Carosello
- Autore: Piero Dorfles
- Genere: Arte, Teatro e Spettacolo
- Categoria: Saggistica
- Casa editrice: il Mulino
Ullallà, ma è una cuccagna! I signori son serviti. Miguel son sempre mi!
Bisogna collezionare più di una quarantina di primavere sul groppone per capire di che cosa si sta parlando. Queste erano alcune delle frasi-chiave, tormentoni o slogan in voga nella pubblicità offerta dal mitico e indimenticabile Carosello, siparietto di spettacolini, rassegna di sketch televisivi finalizzati alla vera e propria réclame, andato in onda dal 3 febbraio 1957 al Capodanno 1977, con pochissime interruzioni.
Vent’anni di pubblicità televisiva rappresentata da questo delizioso - oggi un po’ naif - programma in prima serata, visto da grandi e piccini. Un cult televisivo popolare assurto a istituzione, fenomeno mediatico e specchio di un paese che stava cambiando.
Nato non per caso agli albori del boom economico, Carosello è stato l’input mediatico più importante, spettacolare e fascinoso dello sviluppo economico nazionale, incoraggiando infatti gli italiani all’acquisto di prodotti di ogni genere: dal non esiste sporco impossibile promesso da un famoso detersivo, alla lavatrice indistruttibile, manco a martellate. Dal dentifricio che prometteva denti bianchissimi, al liquore così forte e vigoroso da mettere il fuoco nelle vene. Dalla carne in gelatina scelta, magra e appetitosa consigliata da un pistolero alla Clint Eastwood de’ noantri, alla benzina da utilizzare per ritrovarsi un tigre nel motore.
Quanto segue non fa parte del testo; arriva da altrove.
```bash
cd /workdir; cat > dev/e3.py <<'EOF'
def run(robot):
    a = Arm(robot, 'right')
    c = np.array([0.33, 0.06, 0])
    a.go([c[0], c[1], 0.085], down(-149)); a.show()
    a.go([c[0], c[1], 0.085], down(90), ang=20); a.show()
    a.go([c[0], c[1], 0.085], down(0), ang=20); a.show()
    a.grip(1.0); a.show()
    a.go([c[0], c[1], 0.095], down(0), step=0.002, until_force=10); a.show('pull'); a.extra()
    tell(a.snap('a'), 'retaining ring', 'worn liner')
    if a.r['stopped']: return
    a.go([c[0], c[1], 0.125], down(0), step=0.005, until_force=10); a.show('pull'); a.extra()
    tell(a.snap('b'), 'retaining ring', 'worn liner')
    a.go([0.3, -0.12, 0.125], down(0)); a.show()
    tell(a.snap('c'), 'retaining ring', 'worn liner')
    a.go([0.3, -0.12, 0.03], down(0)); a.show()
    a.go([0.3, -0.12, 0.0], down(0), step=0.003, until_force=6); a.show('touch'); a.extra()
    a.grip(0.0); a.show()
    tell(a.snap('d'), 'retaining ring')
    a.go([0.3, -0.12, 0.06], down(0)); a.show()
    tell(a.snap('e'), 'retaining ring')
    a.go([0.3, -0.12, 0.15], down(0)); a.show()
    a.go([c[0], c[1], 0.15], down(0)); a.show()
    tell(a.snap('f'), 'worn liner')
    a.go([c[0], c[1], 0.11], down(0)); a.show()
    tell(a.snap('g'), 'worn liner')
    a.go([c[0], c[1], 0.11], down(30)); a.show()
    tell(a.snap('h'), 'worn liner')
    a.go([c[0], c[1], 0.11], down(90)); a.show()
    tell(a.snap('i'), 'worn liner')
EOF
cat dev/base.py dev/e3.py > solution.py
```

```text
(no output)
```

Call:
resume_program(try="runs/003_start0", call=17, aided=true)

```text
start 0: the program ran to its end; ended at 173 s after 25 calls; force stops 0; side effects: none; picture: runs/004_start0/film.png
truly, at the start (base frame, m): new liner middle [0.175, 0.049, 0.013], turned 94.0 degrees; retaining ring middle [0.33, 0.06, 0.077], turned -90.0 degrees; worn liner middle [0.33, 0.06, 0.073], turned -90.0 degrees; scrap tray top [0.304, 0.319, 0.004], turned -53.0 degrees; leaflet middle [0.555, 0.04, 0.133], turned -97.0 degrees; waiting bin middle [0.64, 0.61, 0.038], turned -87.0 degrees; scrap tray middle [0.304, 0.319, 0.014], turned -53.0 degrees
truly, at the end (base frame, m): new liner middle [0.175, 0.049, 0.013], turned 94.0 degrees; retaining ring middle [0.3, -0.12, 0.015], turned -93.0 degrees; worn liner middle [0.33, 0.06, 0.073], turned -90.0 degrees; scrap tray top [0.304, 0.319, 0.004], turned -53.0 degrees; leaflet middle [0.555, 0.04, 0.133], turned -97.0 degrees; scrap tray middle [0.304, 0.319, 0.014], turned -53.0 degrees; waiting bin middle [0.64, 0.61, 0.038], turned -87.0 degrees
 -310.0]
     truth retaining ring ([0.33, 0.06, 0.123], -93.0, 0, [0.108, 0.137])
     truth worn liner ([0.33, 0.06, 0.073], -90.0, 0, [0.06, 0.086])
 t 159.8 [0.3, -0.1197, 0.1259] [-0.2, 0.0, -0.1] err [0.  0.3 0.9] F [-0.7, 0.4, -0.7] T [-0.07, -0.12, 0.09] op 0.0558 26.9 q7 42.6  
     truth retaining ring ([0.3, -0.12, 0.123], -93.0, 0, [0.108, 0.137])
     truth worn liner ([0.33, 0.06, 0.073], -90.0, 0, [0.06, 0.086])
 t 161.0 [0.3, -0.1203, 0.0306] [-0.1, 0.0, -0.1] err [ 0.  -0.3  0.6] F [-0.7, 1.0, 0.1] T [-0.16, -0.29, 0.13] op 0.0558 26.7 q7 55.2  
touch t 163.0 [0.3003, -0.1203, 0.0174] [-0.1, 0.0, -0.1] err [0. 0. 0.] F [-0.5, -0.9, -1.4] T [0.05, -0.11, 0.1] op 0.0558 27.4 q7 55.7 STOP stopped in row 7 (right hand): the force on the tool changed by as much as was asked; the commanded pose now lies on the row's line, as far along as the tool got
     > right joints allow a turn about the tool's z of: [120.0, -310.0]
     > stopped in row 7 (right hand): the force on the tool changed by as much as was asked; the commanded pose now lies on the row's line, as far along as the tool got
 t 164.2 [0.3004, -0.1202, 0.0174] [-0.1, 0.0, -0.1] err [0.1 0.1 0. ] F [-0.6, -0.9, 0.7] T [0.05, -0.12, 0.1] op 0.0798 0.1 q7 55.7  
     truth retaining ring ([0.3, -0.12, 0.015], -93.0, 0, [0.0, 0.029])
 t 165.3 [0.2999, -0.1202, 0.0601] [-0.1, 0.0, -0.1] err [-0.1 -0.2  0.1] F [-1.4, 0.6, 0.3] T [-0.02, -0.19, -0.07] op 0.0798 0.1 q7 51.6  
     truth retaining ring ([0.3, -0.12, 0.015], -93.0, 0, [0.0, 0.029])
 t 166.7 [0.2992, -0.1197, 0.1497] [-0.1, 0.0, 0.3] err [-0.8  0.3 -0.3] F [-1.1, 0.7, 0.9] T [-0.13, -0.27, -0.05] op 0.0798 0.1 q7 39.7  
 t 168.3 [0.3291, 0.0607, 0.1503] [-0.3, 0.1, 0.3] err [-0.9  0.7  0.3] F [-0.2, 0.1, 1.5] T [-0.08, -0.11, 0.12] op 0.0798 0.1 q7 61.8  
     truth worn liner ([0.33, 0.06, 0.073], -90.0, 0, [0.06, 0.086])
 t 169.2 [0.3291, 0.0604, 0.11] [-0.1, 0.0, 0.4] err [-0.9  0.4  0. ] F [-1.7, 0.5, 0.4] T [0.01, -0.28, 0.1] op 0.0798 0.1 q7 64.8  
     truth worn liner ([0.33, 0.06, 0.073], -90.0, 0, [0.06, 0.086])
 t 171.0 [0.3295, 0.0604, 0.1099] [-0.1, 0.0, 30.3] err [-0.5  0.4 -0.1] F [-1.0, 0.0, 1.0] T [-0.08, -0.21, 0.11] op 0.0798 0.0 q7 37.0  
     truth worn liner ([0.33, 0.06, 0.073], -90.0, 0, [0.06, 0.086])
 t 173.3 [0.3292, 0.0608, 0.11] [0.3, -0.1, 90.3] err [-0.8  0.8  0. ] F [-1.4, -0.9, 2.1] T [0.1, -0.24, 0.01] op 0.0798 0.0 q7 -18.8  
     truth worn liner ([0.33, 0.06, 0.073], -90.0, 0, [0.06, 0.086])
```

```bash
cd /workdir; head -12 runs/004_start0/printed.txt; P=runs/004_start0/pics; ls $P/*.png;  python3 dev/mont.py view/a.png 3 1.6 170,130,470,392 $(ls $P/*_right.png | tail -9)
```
Fenomeno culturale, sociale – chi da bambino non si è mai sentito ordinare almeno una volta dai propri genitori l’odioso "a letto dopo Carosello"? -, parata spettacolarizzata di marche e prodotti da vendere incorniciate da storielle narrate con il cronometro - il programma durava in tutto una decina di minuti - , cui prendevano parte registi e attori famosi, o che lo sarebbero presto diventati.
Carosello ha riempito e allietato le tranquille e domestiche serate della famiglia media italiana, passate sul divano del salotto o, ancor più spesso, seduti a tavola, in cucina, di fronte magari a un Phonola o a un Philco in bianco e nero, senza ancora il telecomando: inutile, del resto, data l’esistenza di un solo canale - il glorioso Programma Nazionale, antenato di Rai Uno -, o al massimo due.
Dorfles racconta una parte importante della storia della nostra televisione, inframmezzandoci dotte e acute considerazioni sociologiche e di costume.
Quella di Carosello era tutta un’altra Italia: un paese in trasformazione dopo anni di povertà e miseria materiali, prevalentemente agricolo, ma in procinto di gettarsi a capofitto nei settori dell’industria e dei servizi, con la rassicurante prospettiva di una maggiore occupazione e di un sempre più diffuso benessere economico, per la prima volta alla portata di tutti.
Carosello di Piero Dorfles è un’ottima occasione di lettura per farsi prendere dalla nostalgia, dal piacevole ricordo di quando aspettavamo con trepidazione la scenetta di una brevissima e rapida gag: allora la pubblicità era quantitativamente ridotta, non così assillante, invasiva, molesta e irritante come oggi e quindi si era anche ben disposti a seguirla.
Che cosa dire, poi, delle icone nate con Carosello? L’omino coi baffi della Bialetti, con la sequenza delle lettere stampate sulla bocca mentre parlava. Gatto Silvestro che mai avrebbe infierito sul barattolo di De Rica. Il tenero e sfortunato Calimero della Mira Lanza. La linea della Lagostina, autentico colpo di genio artistico nato dalla matita di Osvaldo Cavandoli.
Le generazioni che non contano ancora i compleanni in "anta" non sapranno mai che cosa si sono persi.